The private healthcare industry is booming, and with the fallout of the NHS pushing people into the private sector, there is no sign of this trend slowing down anytime soon.
Speaking to City A.M., Bob Andrews, CEO of Benenden Health – a not-for-profit mutual society in the UK providing private medical cover – stated that “2023 has been a significant year not only for Benenden Health, but for the entire private health industry.”
The York-headquartered Benenden Health said that in 2023, a total of 101,420 new members joined, a 50 per cent increase year over year.
Data from the Private Healthcare Information Network (PHIN) published earlier this month stated that there was a 7 per cent increase in private hospital admissions in the first three quarters compared to 2022.
Just this week, it was reported that an independent consultancy Broadstone expects the private health services to see over 900,000 private admissions in 2024.
The demand is across all sides of the private healthcare sector. Dr Charles Levinson, medical director at Doctorcall told City A.M., he has seen “a significant growth in people joining our private GP membership” as he reported that membership increased three-fold in the last 12 months.

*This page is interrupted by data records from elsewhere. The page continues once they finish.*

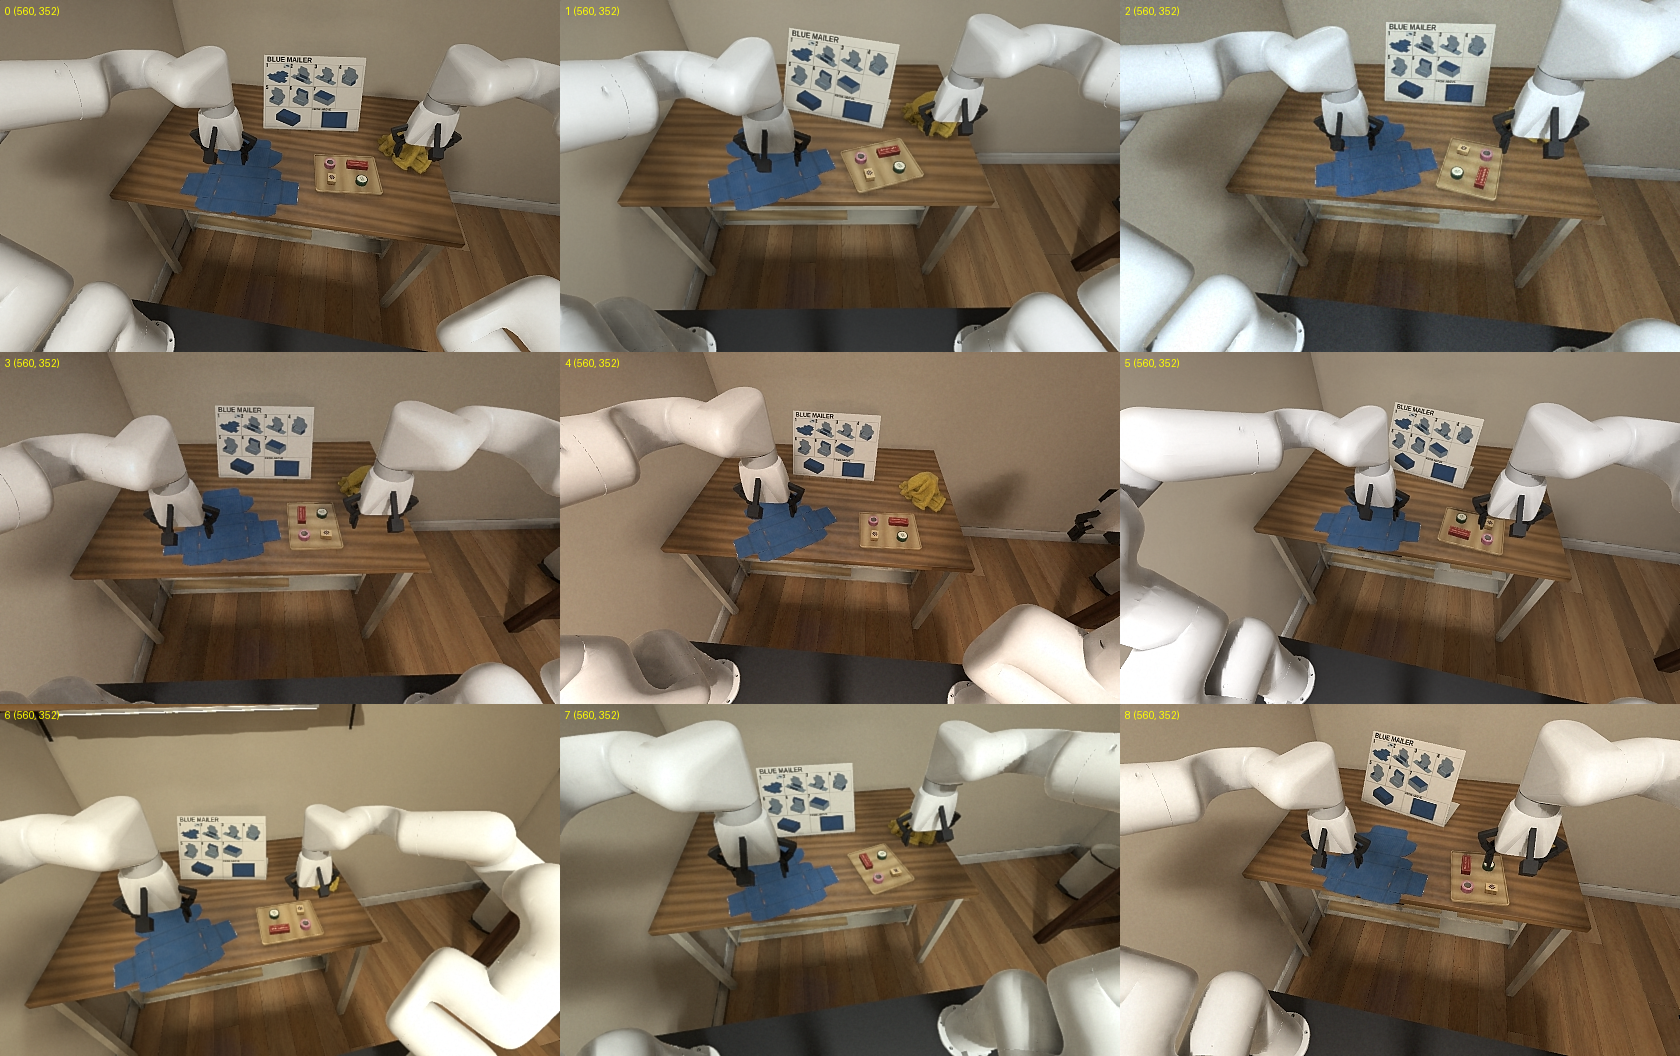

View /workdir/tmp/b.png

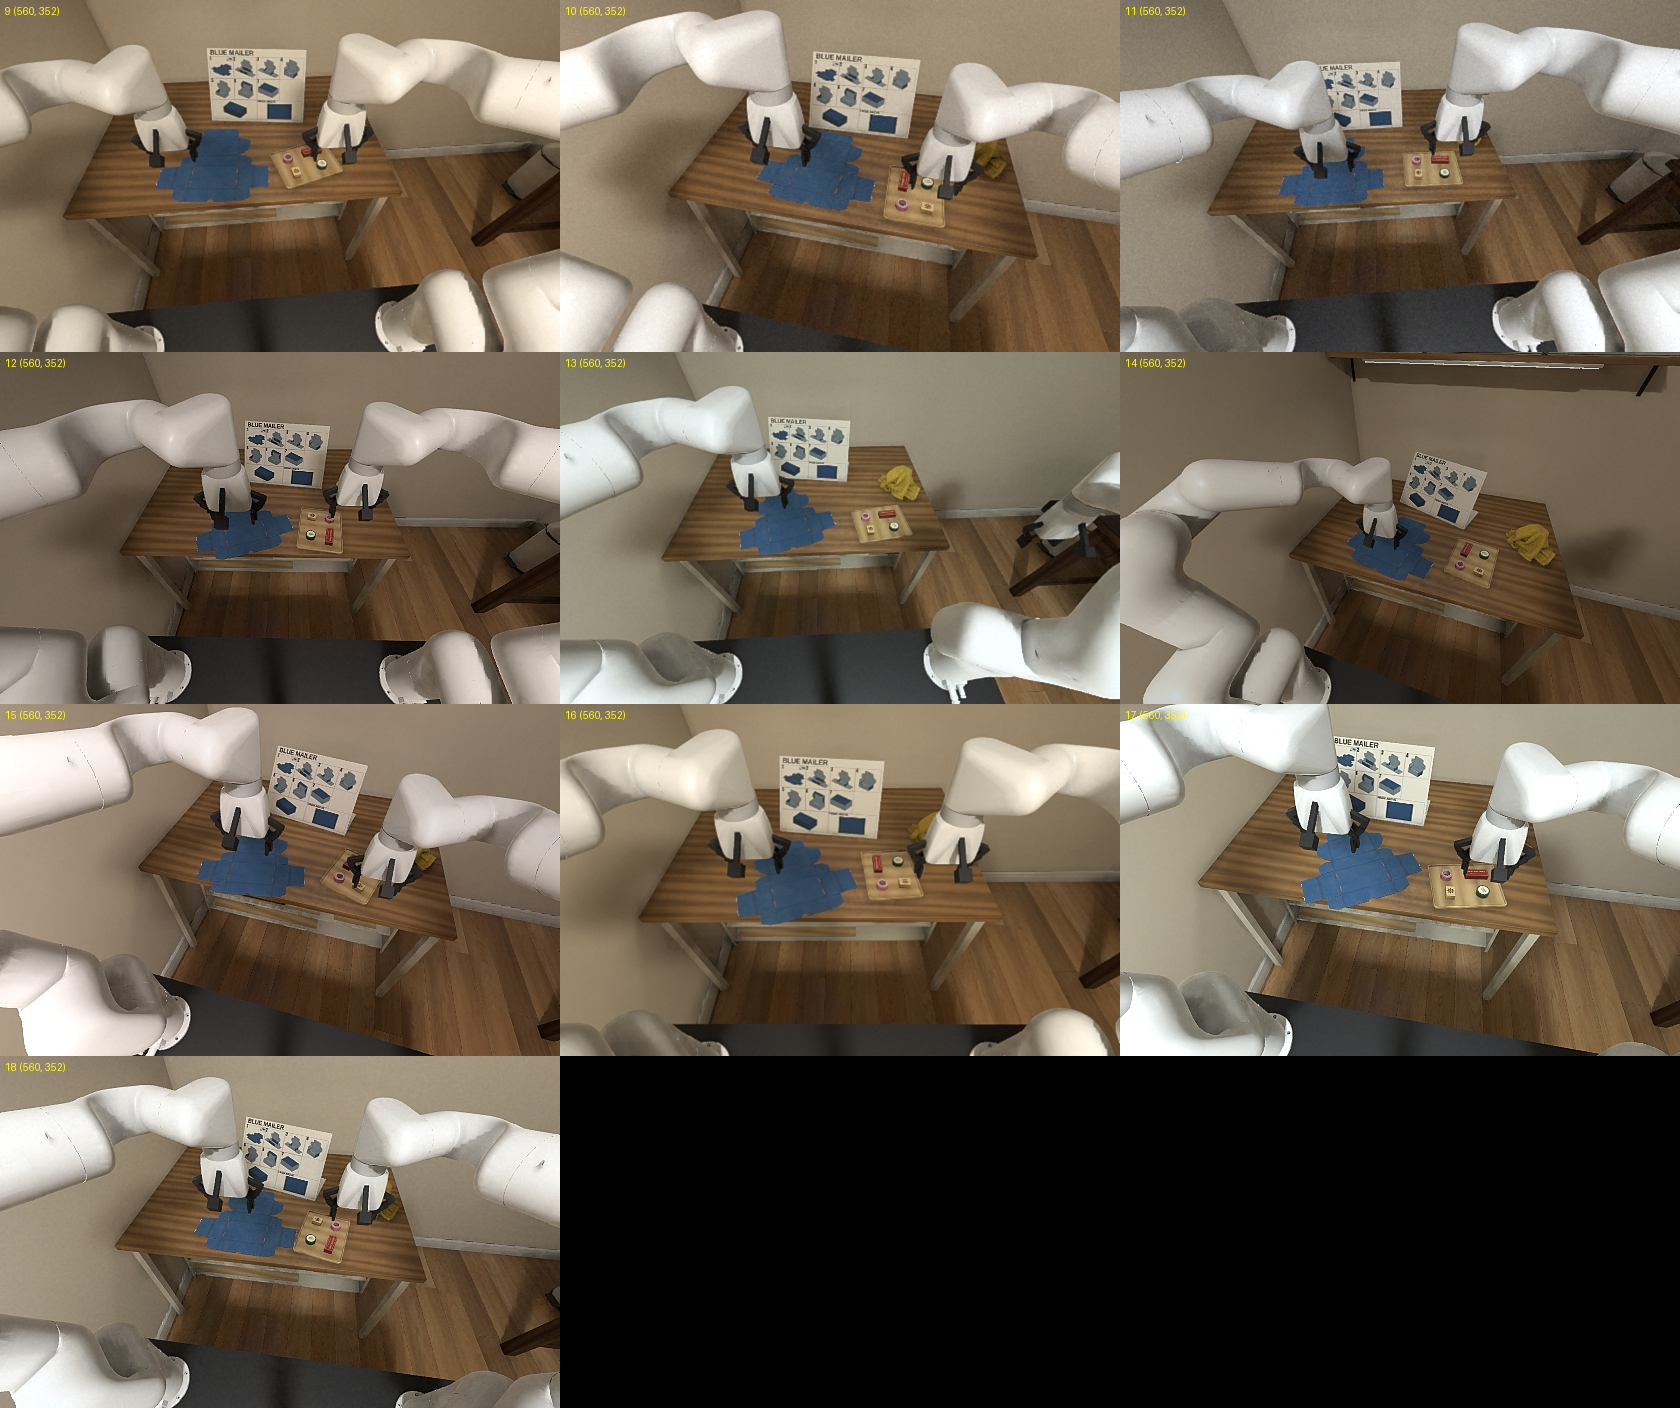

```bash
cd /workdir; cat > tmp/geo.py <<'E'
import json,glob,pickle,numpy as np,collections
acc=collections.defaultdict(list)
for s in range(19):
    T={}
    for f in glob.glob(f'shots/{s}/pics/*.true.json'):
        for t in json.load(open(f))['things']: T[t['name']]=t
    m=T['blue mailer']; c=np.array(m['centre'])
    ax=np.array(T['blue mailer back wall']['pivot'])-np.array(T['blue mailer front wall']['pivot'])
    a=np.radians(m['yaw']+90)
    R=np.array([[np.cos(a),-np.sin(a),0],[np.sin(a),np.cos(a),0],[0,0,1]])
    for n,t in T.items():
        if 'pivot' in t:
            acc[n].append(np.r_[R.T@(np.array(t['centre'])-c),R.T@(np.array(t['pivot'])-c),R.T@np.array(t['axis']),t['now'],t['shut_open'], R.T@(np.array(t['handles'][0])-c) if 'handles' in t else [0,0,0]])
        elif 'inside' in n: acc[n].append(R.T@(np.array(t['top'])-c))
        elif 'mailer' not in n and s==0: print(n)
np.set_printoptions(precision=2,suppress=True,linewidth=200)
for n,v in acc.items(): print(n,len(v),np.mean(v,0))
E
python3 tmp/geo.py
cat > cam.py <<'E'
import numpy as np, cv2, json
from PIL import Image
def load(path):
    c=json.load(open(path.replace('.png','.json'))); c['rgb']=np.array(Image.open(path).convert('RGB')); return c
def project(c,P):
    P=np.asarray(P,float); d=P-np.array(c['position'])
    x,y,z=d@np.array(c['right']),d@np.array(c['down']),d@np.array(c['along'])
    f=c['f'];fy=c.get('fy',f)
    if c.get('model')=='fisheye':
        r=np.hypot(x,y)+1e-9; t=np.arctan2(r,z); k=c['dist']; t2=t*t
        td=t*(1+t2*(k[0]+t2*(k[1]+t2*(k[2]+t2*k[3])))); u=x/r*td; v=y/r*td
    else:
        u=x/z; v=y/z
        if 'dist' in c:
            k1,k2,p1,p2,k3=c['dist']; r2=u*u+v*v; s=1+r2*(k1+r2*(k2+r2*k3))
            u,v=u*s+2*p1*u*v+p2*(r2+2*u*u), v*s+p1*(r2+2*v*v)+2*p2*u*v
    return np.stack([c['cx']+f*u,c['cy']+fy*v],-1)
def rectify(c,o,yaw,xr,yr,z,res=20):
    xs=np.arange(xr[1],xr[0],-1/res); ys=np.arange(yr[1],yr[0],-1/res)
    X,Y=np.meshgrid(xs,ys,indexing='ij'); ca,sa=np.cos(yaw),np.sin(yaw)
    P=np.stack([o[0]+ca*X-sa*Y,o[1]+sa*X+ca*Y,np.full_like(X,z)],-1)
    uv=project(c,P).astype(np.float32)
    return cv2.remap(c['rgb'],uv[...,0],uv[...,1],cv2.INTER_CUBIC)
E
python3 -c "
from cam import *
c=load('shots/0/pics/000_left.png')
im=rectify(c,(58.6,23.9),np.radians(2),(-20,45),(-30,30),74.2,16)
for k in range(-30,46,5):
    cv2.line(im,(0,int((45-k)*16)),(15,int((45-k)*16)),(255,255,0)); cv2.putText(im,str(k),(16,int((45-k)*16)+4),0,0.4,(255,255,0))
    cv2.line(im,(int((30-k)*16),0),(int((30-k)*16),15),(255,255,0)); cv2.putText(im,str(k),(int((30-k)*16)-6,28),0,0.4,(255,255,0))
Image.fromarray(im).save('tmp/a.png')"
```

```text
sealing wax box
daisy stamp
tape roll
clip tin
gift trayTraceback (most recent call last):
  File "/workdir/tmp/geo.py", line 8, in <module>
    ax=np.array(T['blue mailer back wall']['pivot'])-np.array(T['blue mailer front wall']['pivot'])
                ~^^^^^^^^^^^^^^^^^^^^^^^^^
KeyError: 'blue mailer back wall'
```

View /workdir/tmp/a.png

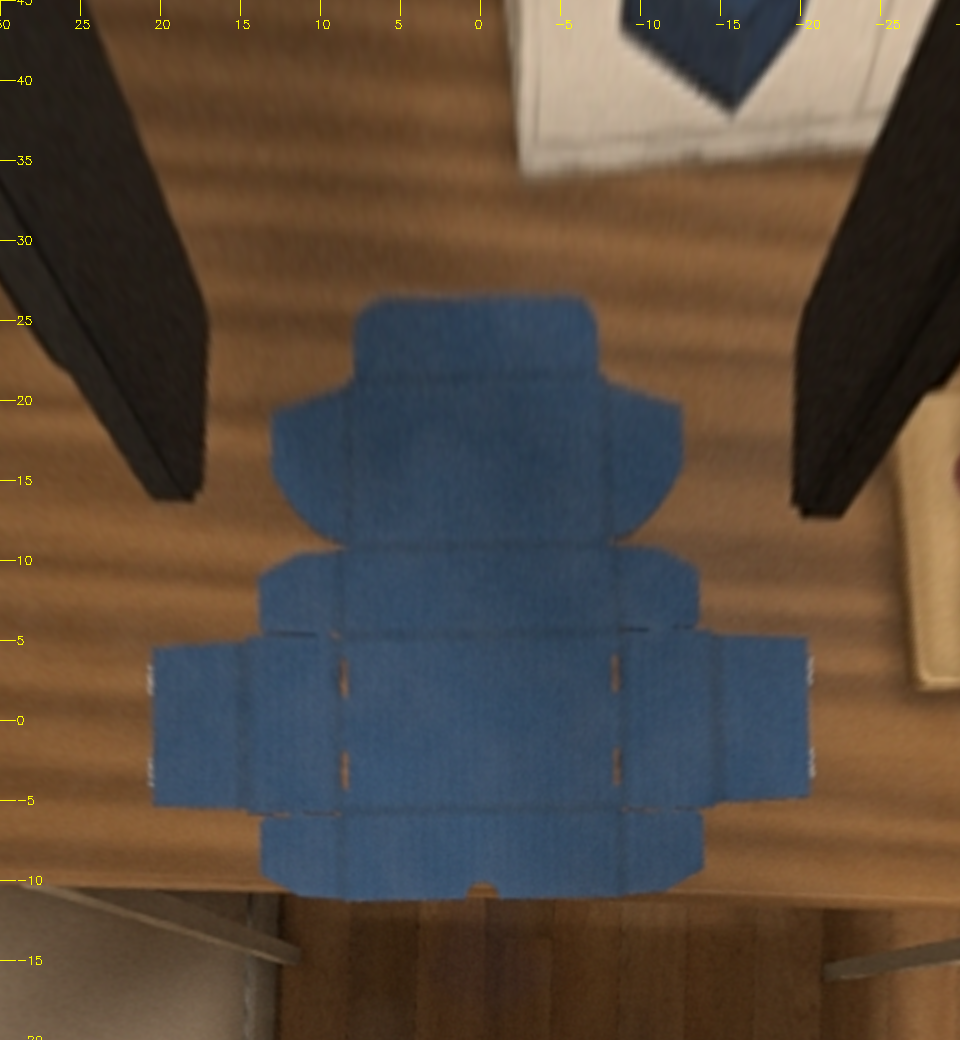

As David Furness, policy director at the Independent Healthcare Providers Network (IHPN), outlined, “With NHS waiting lists at record levels, it’s not surprising that more and more people are choosing to use private healthcare, either paying by their own means or through insurance.”
The main reason for this rise always comes back to the problems the NHS faces. The public healthcare system is going through a turbulent time, with its long, endless waiting lists, strike actions and underfunding.
Meanwhile, the Resolution Foundation reported last week, that the UK is suffering from the most sustained rise in long-term sickness since the 1990s, a trend which started even before the pandemic.
Additionally, City businesses are increasingly offering private healthcare insurance as an employee benefit when trying to recruit new staff, recruiters and insurers told City A.M. last week.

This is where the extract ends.